Intanto vola a Washington per la Nato, poi in Cina, ricca agenda di impegni internazionali. Troverà un Macron “vincente”. Von der Leyen porge la mano

Claudia Fusanidi Claudia Fusani   
Giorgia Meloni, Matteo Salvini (Shutterstock)
Giorgia Meloni, Matteo Salvini (Shutterstock)

Ha preso l’aereo ed è arrivata a Washington, in anticipo di qualche ora rispetto al vertice Nato per i 75 anni dell’alleanza. Sempre meglio che restare a palazzo Chigi a farsi venire il sangue amaro a vedere i video di Salvini con cui via social annuncia la “nascita dei Patrioti,  il nuovo gruppo politico di estrema destra a Bruxelles che fa campagna acquisti anche in casa sua, cioè di Giorgia Meloni, cioè tra i  Conservatori. Oppure a  sentire Tajani che attacca Salvini e il suo estremismo di “opportunità” che nessuno, anche dentro la Lega, riconosce ma soprattutto non c’entra nulla con la cifra moderata e centrista di Forza Italia. Litigano tutti, dentro la maggioranza. La vittoria dei Labour nel Regno Unito e del cartello elettorale che  fa capo alla sinistra in Francia ha fatto saltare i nervi nella maggioranza di Giorgia Meloni.

La tattica del silenzio

Che non parla, non commenta, s’è messa l’elmetto - cosa che le piace molto fare - e così si presenta oggi a Washington dove troverà un Macron pimpante - e magari lei lo avrebbe preferito piegato e sconfitto - un certo Keir Starmer al posto del caro amico Richi (Sunak) e Ursula von der Leyen che le dirà una volta per tutte: “Cara Giorgia, come vedi non hai vinto e non dai tu le carte. Quindi ti suggerisco di votare per me il 18 quando l’Europarlamento dovrà dire sì o no al bis di von der Leyen alla guida della Commissione europea”. Perchè visto che sono crollati miseramente i progetti originali, ovvero decidere il destino dell’Unione, al premier Meloni conviene fare due conti in fretta, allearsi con la vecchia amica Ursula e portare a casa tutto quello che è possibile e meglio per il Paese. A cominciare da un commissario che abbia a cuore la nostra economia, il nostro debito e aiuti il ministro Giorgetti a scrivere la legge di bilancio.  L’alternativa è voltarsi a destra, sentire il richiamo delle foresta, andare tutti insieme nel gruppo dei Patrioti per l’Europa dove abita l’estremismo di destra più becero e pericoloso come ha già fatto il suo amico Abascal (Vox) e fare opposizione. Ma allora, probabilmente, cadrebbe il governo in Italia. Perchè, come la tieni Forza Italia “il partito centrista e moderato”, in una maggioranza la cui premier, Meloni, si allea con i nazisti del Fpo  e con i post Vichy di Marine Le Pen?
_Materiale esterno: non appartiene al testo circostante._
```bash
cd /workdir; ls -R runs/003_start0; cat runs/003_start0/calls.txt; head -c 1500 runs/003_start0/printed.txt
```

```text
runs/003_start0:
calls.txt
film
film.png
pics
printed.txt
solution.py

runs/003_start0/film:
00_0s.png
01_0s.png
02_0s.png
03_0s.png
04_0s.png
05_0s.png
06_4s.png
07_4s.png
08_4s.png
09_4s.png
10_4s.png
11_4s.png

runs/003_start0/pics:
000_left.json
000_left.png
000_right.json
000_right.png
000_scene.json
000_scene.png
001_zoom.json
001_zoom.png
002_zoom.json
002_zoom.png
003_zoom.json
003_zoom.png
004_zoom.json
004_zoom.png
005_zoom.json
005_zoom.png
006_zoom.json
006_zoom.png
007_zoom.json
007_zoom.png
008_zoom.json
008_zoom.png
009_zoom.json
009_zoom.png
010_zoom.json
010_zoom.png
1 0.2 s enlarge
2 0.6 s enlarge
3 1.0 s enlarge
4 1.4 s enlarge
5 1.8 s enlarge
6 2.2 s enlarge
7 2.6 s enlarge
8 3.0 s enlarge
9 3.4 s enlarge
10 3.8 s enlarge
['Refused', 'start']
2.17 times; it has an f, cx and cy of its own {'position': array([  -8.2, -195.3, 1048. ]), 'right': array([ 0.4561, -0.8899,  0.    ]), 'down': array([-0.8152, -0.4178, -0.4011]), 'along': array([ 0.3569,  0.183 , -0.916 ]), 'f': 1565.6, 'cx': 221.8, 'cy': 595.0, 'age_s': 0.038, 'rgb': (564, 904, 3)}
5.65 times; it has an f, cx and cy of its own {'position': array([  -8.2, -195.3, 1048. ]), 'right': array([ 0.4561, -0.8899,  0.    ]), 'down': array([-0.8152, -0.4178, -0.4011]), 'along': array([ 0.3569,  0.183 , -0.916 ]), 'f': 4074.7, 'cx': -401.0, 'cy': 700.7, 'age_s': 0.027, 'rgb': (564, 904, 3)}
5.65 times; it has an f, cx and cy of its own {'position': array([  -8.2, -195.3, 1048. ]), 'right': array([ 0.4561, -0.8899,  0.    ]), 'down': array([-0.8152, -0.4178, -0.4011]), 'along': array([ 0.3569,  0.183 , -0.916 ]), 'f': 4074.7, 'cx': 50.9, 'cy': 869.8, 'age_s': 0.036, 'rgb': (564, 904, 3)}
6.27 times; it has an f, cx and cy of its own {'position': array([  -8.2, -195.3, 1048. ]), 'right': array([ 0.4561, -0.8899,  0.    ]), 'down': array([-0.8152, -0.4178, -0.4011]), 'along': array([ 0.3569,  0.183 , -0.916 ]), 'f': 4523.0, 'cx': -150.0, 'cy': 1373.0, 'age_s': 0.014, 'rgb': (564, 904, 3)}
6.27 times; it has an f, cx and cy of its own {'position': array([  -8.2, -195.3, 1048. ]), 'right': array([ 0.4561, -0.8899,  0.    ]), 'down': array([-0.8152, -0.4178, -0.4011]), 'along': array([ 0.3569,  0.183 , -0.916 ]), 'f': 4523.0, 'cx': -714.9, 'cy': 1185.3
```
Ecco cosa rimane del quadro politico italiano dopo un mese di appuntamenti elettorali in buona parte inattesi visto Regno Unito e Francia sono stati chiamati al voto prima del previsto.        

La variante francese

Conviene andare con ordine. Anche perchè tutto si tiene in questa primavera-estate elettorale. Cominciamo dalla Francia. La destra francese è stata sconfitta. Il problema è che ha vinto il diavolo che ha combinato i numeri in modo tale per cui nessuno ha veramente la maggioranza e ciascuno dovrà provare a dialogare con qualcun altro. Sarebbe il bello della politica ma dopo un mese di attacchi, affondi, ultimatum ed esecuzioni verbali, risulta molto difficile trovare una soluzione.  Per il presidente Macron non sarà nè facile nè veloce.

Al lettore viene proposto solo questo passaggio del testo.